Deus nunca se cansa de nós. Abracemos a Quaresma como o tempo forte em que a sua Palavra se dirige de novo a nós: "Eu sou o Senhor, teu Deus, que te fez sair do Egipto, de um lugar de escravidão" (Quaresma).Ex 20,2). É um tempo de conversão, um tempo de liberdade. O próprio Jesus, como recordamos todos os anos no primeiro domingo da Quaresma, foi conduzido pelo Espírito ao deserto para ser provado na sua liberdade. Durante quarenta dias, estará diante de nós e connosco: é o Filho incarnado. Ao contrário do Faraó, Deus não quer súbditos, mas filhos. O deserto é o espaço em que a nossa liberdade pode amadurecer numa decisão pessoal de não voltar a cair na escravatura. Na Quaresma, encontramos novos critérios de julgamento e uma comunidade com a qual podemos empreender um caminho nunca antes percorrido.

Você é o meu filho amado

Isto implica uma lutaque o livro do Êxodo e as tentações de Jesus no deserto nos dizem claramente. À voz de Deus, que diz: "Tu és o meu Filho muito amado" (Mc 1,11) e "não terás outros deuses diante de mim" (Ex 20,3), as mentiras do inimigo são de facto combatidas. Mais temíveis do que o Faraó são os ídolos; poderíamos considerá-los como a sua voz em nós. Sentir-se omnipotente, reconhecido por todos, tirar partido dos outros: cada ser humano sente a sedução desta mentira dentro de si. É um caminho já muito percorrido. É por isso que podemos ficar apegados ao dinheiro, a certos projectos, ideias, objectivos, à nossa posição, a uma tradição e até a algumas pessoas. Estas coisas, em vez de nos impulsionarem, paralisam-nos. Em vez de nos unirem, colocam-nos uns contra os outros. Mas há uma nova humanidade, a dos pequenos e humildes que não sucumbiram ao fascínio da mentira. Enquanto os ídolos tornam mudos, cegos, surdos, imóveis aqueles que os servem (cf. Sal 115,8), os pobres de espírito são imediatamente abertos e bem-dispostos; são uma força silenciosa de bem que cura e sustenta o mundo.

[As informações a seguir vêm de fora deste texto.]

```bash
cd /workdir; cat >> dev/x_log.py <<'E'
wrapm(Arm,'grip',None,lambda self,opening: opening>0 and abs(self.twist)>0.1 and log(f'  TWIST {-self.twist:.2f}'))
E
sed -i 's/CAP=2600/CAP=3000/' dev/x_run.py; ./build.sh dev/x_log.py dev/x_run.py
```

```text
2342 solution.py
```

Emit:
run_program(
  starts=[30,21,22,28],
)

É um tempo de ação, e na Quaresma agir é também parar. Pare em oraçãoacolher a Palavra de Deus e fazer uma pausa como o samaritano, perante o irmão ferido. O amor a Deus e ao próximo é um só amor. Não ter outros deuses é deter-se na presença de Deus, na carne do próximo. É por isso que a oração, a esmola e o jejum não são três exercícios independentes, mas um único movimento de abertura, de esvaziamento: tirar os ídolos que nos pesam, tirar os apegos que nos aprisionam. Então, o coração atrofiado e isolado despertará. Por isso, abrande e pare. A dimensão contemplativa da vida, que a Quaresma nos ajudará a redescobrir, mobilizará novas energias. Na presença de Deus, tornamo-nos irmãs e irmãos, percebemos os outros com uma nova intensidade; em vez de ameaças e inimigos, encontramos companheiros e companheiros de viagem. É este o sonho de Deus, a terra prometida para a qual caminhamos para sair da escravatura.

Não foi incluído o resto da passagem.